Stationarity, ADF & differencing

What stationarity means

A time series is stationary when its statistical properties don’t change as time moves forward. Formally, three things must hold across all time windows of the same length:

• Mean — the average level stays roughly constant.
• Variance — the spread of values stays roughly constant.
• Autocovariance — the relationship between a value and its own past (its correlation structure) depends only on the lag, not on the absolute position in time.

A sales series that grows every year violates the first condition — its mean is drifting upward. A price series during a volatile crisis violates the second — variance explodes, then calms. ARIMA and most classical forecasting models assume the series it is learning from is stationary, because they try to model a stable, repeatable dynamic. If the mean keeps shifting, there is no stable dynamic to learn: the model’s coefficient estimates change depending on which time window you fit on, and forecasts diverge quickly.

A visual

The SVG below shows the contrast directly. The left panel has a drifting mean — classic non-stationarity. The right panel has a flat mean, constant spread, and no trend.

How to check: rolling statistics and the ADF test

There are two complementary approaches. Start visual, then confirm statistically.

Visual check — rolling mean and standard deviation

Compute a rolling window mean and standard deviation and plot them alongside the original series. If the rolling mean is flat and the rolling std is roughly constant, the series looks stationary. If either drifts systematically, you have a problem. This is a quick sanity check, not a formal test.

The Augmented Dickey-Fuller test

The Augmented Dickey-Fuller (ADF) test is the standard statistical test for a unit root — the formal term for the kind of non-stationarity caused by a trend. The terminology needs unpacking:

• Unit root — a particular structure in the time series model that causes the series to wander indefinitely rather than mean-revert. A random walk (y_t = y_{t-1} + noise) has a unit root.
• Null hypothesis of ADF — the series has a unit root (i.e., it is non-stationary). This is the opposite of what you want.
• Alternative hypothesis — the series does not have a unit root (i.e., it is stationary).

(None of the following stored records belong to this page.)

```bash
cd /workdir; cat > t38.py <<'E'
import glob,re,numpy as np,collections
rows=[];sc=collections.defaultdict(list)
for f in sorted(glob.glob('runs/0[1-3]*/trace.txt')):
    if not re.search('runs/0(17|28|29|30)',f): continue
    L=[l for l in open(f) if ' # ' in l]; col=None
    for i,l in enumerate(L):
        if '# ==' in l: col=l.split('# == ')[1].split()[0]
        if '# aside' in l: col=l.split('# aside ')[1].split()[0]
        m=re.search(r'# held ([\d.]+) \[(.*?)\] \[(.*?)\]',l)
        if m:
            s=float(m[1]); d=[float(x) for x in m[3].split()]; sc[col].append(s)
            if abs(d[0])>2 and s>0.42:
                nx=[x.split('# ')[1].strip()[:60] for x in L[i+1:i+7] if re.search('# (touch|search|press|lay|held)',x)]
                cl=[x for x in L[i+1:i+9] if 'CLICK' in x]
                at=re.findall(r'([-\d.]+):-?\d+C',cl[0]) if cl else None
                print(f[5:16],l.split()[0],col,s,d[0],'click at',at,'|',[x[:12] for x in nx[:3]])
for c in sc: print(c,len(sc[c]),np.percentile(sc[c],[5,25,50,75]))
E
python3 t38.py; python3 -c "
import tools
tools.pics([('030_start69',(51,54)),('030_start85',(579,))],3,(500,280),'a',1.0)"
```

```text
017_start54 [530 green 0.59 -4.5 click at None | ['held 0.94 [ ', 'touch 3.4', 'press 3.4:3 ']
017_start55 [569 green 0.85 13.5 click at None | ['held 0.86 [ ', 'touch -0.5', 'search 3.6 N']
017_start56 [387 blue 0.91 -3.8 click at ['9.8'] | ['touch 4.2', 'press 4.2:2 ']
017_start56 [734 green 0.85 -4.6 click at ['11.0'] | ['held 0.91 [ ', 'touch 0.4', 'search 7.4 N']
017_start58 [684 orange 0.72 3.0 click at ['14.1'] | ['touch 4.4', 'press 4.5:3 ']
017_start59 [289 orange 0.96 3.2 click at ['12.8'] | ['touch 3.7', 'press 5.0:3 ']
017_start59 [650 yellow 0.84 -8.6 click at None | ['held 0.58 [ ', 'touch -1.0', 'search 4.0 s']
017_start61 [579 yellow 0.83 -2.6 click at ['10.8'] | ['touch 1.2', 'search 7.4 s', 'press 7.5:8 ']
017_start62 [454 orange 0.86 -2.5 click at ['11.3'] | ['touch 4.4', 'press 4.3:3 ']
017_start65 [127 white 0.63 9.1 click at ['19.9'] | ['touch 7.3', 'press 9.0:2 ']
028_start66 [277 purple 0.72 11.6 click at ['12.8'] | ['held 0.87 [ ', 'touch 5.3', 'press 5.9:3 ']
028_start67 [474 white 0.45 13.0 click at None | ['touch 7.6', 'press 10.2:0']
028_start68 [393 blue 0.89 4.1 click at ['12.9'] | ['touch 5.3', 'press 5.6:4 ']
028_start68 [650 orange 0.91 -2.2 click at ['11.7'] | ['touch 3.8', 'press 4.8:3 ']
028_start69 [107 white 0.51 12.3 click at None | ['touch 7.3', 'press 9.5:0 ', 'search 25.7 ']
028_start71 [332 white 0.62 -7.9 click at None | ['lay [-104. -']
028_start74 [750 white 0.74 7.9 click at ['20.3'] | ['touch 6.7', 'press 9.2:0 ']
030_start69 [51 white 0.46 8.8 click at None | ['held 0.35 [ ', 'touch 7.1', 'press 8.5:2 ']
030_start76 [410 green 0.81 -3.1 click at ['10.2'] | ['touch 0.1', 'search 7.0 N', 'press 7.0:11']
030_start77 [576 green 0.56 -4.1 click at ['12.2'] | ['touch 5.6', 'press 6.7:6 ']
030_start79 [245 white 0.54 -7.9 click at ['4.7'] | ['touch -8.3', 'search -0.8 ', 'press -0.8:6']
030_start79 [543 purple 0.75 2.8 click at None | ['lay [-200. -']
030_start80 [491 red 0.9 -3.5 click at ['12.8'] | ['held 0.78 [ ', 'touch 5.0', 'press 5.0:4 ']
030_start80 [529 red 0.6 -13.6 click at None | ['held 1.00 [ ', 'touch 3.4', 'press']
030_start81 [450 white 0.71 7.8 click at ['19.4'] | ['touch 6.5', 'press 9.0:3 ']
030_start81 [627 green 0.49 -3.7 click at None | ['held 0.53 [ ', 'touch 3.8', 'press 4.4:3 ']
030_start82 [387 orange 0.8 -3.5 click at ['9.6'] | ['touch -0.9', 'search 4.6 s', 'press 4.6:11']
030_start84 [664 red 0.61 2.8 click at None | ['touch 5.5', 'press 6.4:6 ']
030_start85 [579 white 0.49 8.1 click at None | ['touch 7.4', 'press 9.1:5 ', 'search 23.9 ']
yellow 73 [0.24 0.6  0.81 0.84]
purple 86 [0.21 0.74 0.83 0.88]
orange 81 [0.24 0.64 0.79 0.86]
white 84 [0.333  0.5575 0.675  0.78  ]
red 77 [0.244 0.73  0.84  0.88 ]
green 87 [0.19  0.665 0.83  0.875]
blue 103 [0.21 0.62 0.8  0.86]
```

So a small p-value (say, below 0.05) means you reject the null — the series is stationary. A large p-value means you fail to reject — the series likely has a unit root and needs treatment.

The test is available in statsmodels. Because statsmodels is not available in the browser playground, here it is as a static block:

from statsmodels.tsa.stattools import adfuller
import pandas as pd

result = adfuller(series)
print(f"ADF statistic : {result[0]:.4f}")
print(f"p-value       : {result[1]:.4f}")
print(f"Critical vals : {result[4]}")

The output includes the ADF statistic (more negative = stronger evidence of stationarity), the p-value, and critical values at 1%, 5%, and 10% significance levels. A well-differenced series typically returns a small p-value, well below 0.05, and an ADF statistic more negative than the 5% critical value.

Making a series stationary: differencing

If the series has a trend (non-constant mean), the standard fix is differencing. The first difference of a series replaces each value with the change since the previous step:

diff1 = series.diff().dropna()

This removes a linear trend. If the trend is quadratic or the first difference still drifts, apply a second difference — but see the warning below.

For seasonality, seasonal differencing subtracts the value from the same period in the prior cycle. For monthly data with yearly seasonality:

diff_seasonal = series.diff(12).dropna()

Stabilizing variance with a log transform

If the series shows growing variance — the swings get larger as the level rises, common in revenue or stock prices — a log transform compresses that before you difference:

import numpy as np
log_series = np.log(series)
log_diff = log_series.diff().dropna()

The log transform converts multiplicative growth patterns into additive ones, which differencing can then remove.

The d in ARIMA

ARIMA(p, d, q) has three components. The middle one, d, is the order of differencing — how many times you apply .diff() before passing the series to ARIMA. d=0 means the series is already stationary. d=1 is the most common value and handles most linear trends. d=2 is occasionally needed and rarely anything higher.

Playground: watch the trend vanish

The playground below builds a trending series (constant drift plus noise), plots the original and the first difference side by side, and prints their rolling means so you can compare. The trend should disappear after differencing.

The differenced series should hover around zero with a roughly constant spread — no long upward march. That is what the ADF test confirms statistically.

Putting it all together: a workflow

1. Plot the raw series and its rolling mean/std. Does the mean drift? Does variance grow?
2. If yes, apply a log transform first if variance is growing, then difference.
3. Run adfuller on the result. If the p-value is above 0.05, difference once more.
4. Stop as soon as the p-value is small. Note how many times you differenced — that is d in ARIMA.
5. Before modelling, look at the ACF and PACF of the stationary series to choose p and q.